# how to find the weights in a portfolio? [closed]

Compute the weights in a portfolio consisting of two kinds of stocks if the expected return on the portfolio is to be $E(K_v)=10\%$, given the following information on the returns on stock 1 and 2: $$\begin{matrix} Scenerio & probability & return K_1 & return K_2 \\ \omega_1 & 0.1 & -10\% & 10\% \\ \omega_2 & 0.3 & 0\% & -5\% \\ \omega_3 & 0.6 & 15\% & 20\% \\ \end{matrix}$$

I found $E(K_1)=8\%$ and $(E_2)=11.5\%$ so $0.08\omega_1 + 0.115\omega_2 = 0.1$
But I don't know how to find the weights? I think the covariance will help me so I found that to equal $0.0109$ but I am not sure if it is correct and I don't know how to find the weights?

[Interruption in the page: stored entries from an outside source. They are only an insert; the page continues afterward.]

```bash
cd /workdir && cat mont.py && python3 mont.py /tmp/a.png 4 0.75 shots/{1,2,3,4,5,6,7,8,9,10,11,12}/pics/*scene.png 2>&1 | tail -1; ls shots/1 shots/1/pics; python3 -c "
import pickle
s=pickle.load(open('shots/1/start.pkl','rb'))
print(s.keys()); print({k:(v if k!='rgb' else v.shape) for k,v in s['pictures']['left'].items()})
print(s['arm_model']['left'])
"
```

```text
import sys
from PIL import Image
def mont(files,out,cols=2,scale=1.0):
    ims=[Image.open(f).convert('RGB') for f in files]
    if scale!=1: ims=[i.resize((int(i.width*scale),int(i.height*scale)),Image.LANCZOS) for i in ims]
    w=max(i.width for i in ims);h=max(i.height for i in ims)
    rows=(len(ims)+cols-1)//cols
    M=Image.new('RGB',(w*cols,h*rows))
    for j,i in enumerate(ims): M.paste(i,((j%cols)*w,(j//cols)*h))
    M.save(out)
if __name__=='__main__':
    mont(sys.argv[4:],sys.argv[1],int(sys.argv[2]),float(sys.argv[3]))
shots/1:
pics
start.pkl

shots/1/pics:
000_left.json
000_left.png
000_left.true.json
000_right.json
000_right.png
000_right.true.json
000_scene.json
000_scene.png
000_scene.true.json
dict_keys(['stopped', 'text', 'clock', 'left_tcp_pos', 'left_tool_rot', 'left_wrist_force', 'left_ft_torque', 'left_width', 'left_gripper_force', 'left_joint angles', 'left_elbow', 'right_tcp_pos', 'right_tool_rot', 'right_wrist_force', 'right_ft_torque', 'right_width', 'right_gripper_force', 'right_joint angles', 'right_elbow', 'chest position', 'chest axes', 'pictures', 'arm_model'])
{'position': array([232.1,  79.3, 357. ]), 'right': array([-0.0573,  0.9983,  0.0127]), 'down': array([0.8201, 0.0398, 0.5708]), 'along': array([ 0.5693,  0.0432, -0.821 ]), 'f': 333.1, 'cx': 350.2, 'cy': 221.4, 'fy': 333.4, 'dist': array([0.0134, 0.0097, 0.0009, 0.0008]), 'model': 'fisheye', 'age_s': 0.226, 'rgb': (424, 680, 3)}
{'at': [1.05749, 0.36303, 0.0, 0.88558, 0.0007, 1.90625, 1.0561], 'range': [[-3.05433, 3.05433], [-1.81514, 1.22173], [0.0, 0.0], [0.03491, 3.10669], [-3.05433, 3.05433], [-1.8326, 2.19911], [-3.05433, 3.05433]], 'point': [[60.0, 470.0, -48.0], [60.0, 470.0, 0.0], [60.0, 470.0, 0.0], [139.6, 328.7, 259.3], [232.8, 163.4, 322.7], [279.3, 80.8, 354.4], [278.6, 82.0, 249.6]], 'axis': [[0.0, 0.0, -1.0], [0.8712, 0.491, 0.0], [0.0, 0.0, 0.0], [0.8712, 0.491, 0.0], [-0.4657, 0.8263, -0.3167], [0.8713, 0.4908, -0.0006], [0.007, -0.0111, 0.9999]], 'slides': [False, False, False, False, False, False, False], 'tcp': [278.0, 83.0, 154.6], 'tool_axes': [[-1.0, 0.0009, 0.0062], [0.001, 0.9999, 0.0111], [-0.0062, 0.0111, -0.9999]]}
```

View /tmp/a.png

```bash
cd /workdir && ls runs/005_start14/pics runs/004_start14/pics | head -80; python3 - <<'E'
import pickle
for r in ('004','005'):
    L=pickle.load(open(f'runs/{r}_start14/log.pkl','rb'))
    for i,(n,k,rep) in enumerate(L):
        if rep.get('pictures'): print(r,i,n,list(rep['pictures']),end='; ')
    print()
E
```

## closed as off-topic by Neeraj, olaker♦Feb 21 '16 at 19:08

This question appears to be off-topic. The users who voted to close gave this specific reason:

• "Basic financial questions are off-topic as they are assumed to be common knowledge for those studying or working in the field of quantitative finance." – Neeraj, olaker
If this question can be reworded to fit the rules in the help center, please edit the question.

• your second constraint is $w_1 + w_2=1$. – Neeraj Feb 21 '16 at 17:31
• Nothing is said about variance, so choose weights that minimize your portfolio standard deviation for a expected return of 10% – Neeraj Feb 21 '16 at 17:32
• There are two variables and two constraints. Solve them simultaneously. What more do you want? – Neeraj Feb 21 '16 at 18:01
• @Neeraj How is this basic? it involves linear algebra and calculus right? – BCLC Feb 23 '16 at 18:39
• @Neeraj So this is basic? – BCLC Feb 23 '16 at 18:39

In case of 2 securities, each and every combination of portfolio lies on efficient frontier. In your question, you have given to achieve expected return of exactly 10%. So, we have $$E(R_p)=w_1E(K_1) + w_2E(K_2)=0.10 \tag{1}$$ subject to: $$w_1 + w_2=1 \tag{2}$$ Solve your equation 1 and 2 to get $w_1$ and $w_2$. Resulting weights would lead to minimum variance for given expected return. Variance of portfolio: $$var(R_p)= w_1^2 \sigma_{K_1}^2 + w_2^2 \sigma_{K_2}^2 + 2 w_1 w_2\, cov(K_1, K_2)$$ where, $\sigma_{K_1}$ and $\sigma_{K_2}$ are standard deviation of $K_1$ and $K_2$ respectively.